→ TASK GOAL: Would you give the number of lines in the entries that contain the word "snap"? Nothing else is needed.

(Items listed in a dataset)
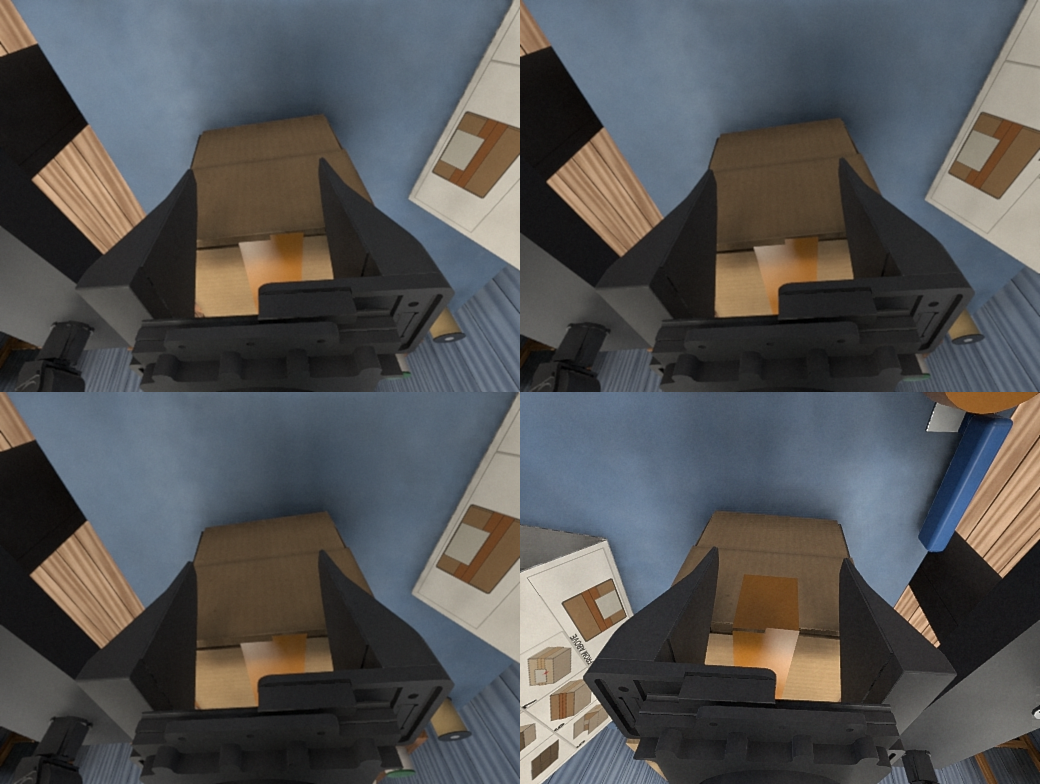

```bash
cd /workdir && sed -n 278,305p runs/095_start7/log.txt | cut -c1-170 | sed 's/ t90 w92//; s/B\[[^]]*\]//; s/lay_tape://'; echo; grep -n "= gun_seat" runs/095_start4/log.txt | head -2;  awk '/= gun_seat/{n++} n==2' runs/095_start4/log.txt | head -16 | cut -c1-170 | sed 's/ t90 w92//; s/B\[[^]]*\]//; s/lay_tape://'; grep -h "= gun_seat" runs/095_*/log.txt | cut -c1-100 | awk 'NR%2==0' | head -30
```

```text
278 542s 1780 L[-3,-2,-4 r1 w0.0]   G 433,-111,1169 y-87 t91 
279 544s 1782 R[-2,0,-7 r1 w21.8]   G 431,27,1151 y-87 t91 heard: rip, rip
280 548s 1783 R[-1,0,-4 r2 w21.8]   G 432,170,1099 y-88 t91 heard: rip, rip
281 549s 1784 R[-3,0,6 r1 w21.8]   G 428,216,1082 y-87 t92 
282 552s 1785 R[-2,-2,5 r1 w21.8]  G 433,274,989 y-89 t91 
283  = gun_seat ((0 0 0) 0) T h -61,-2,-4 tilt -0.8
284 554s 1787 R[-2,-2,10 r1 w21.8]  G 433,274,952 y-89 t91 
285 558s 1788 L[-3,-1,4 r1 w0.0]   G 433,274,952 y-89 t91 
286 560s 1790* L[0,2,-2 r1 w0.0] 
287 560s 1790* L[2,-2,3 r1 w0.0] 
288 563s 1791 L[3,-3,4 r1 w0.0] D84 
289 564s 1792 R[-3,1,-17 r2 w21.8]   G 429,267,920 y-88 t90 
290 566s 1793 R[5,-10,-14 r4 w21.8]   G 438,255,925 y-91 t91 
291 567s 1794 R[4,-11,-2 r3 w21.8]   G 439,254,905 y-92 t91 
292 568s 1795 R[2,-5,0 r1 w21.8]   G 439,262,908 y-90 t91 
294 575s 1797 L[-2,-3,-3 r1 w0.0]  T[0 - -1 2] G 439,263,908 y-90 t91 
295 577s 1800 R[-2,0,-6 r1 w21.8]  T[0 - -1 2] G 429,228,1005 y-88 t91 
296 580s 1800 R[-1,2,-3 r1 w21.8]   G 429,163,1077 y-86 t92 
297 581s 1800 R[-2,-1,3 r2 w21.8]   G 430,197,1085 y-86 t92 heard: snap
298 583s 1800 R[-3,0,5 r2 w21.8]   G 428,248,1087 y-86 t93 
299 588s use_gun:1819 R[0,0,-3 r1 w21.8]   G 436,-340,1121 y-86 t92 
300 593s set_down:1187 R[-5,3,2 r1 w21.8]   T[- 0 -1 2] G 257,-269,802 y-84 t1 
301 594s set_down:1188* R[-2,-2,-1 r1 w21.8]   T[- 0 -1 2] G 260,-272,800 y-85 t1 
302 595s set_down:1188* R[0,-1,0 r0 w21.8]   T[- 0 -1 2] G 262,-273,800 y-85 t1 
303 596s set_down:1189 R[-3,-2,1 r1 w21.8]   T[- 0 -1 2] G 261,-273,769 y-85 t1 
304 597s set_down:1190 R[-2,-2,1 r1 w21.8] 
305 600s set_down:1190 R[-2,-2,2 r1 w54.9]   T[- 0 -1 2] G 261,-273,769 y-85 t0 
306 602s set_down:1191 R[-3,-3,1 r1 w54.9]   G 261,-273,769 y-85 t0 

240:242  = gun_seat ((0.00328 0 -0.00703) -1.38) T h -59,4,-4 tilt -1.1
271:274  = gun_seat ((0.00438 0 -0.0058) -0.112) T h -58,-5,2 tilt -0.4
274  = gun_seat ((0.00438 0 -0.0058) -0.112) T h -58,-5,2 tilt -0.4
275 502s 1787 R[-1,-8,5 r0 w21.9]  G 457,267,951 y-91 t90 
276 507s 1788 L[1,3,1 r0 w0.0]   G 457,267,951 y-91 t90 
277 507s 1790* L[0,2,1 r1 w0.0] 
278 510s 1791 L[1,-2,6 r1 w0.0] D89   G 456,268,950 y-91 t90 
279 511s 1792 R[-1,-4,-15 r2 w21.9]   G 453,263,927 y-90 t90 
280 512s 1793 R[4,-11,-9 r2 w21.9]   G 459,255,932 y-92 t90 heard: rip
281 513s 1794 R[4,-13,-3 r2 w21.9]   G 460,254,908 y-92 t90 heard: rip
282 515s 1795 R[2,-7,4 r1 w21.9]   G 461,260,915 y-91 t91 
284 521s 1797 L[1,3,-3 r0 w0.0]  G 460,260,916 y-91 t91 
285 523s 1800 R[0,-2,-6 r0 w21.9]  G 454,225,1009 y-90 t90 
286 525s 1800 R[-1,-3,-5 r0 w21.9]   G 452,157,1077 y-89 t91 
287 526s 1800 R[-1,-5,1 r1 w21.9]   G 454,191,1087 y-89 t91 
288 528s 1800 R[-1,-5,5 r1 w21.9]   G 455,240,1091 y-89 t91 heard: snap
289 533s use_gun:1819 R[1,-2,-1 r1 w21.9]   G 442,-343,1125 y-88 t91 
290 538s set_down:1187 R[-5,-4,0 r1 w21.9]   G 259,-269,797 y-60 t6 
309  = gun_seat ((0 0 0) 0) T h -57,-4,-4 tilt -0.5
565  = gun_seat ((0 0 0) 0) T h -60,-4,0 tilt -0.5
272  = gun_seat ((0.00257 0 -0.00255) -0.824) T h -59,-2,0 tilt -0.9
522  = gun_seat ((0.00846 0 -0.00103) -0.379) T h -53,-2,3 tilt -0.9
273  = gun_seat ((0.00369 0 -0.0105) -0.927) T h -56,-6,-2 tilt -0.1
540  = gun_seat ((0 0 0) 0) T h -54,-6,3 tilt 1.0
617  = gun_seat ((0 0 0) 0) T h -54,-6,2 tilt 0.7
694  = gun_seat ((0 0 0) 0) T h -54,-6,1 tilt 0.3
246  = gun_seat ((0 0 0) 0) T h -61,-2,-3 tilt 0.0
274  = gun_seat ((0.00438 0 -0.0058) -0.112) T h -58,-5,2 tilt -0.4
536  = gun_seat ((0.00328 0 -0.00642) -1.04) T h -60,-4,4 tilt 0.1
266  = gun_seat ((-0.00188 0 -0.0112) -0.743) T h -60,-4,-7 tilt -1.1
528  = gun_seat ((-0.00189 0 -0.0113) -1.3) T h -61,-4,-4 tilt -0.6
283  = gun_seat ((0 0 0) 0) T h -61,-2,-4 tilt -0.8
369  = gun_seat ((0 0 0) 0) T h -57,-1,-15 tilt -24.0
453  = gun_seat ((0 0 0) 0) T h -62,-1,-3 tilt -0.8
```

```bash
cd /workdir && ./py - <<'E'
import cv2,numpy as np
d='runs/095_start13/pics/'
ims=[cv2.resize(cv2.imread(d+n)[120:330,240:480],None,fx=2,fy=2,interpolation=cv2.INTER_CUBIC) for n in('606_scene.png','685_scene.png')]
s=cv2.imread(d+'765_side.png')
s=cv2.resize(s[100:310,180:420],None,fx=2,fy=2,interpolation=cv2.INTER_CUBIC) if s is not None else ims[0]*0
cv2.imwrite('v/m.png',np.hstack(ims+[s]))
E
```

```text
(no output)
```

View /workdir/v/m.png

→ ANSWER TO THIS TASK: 2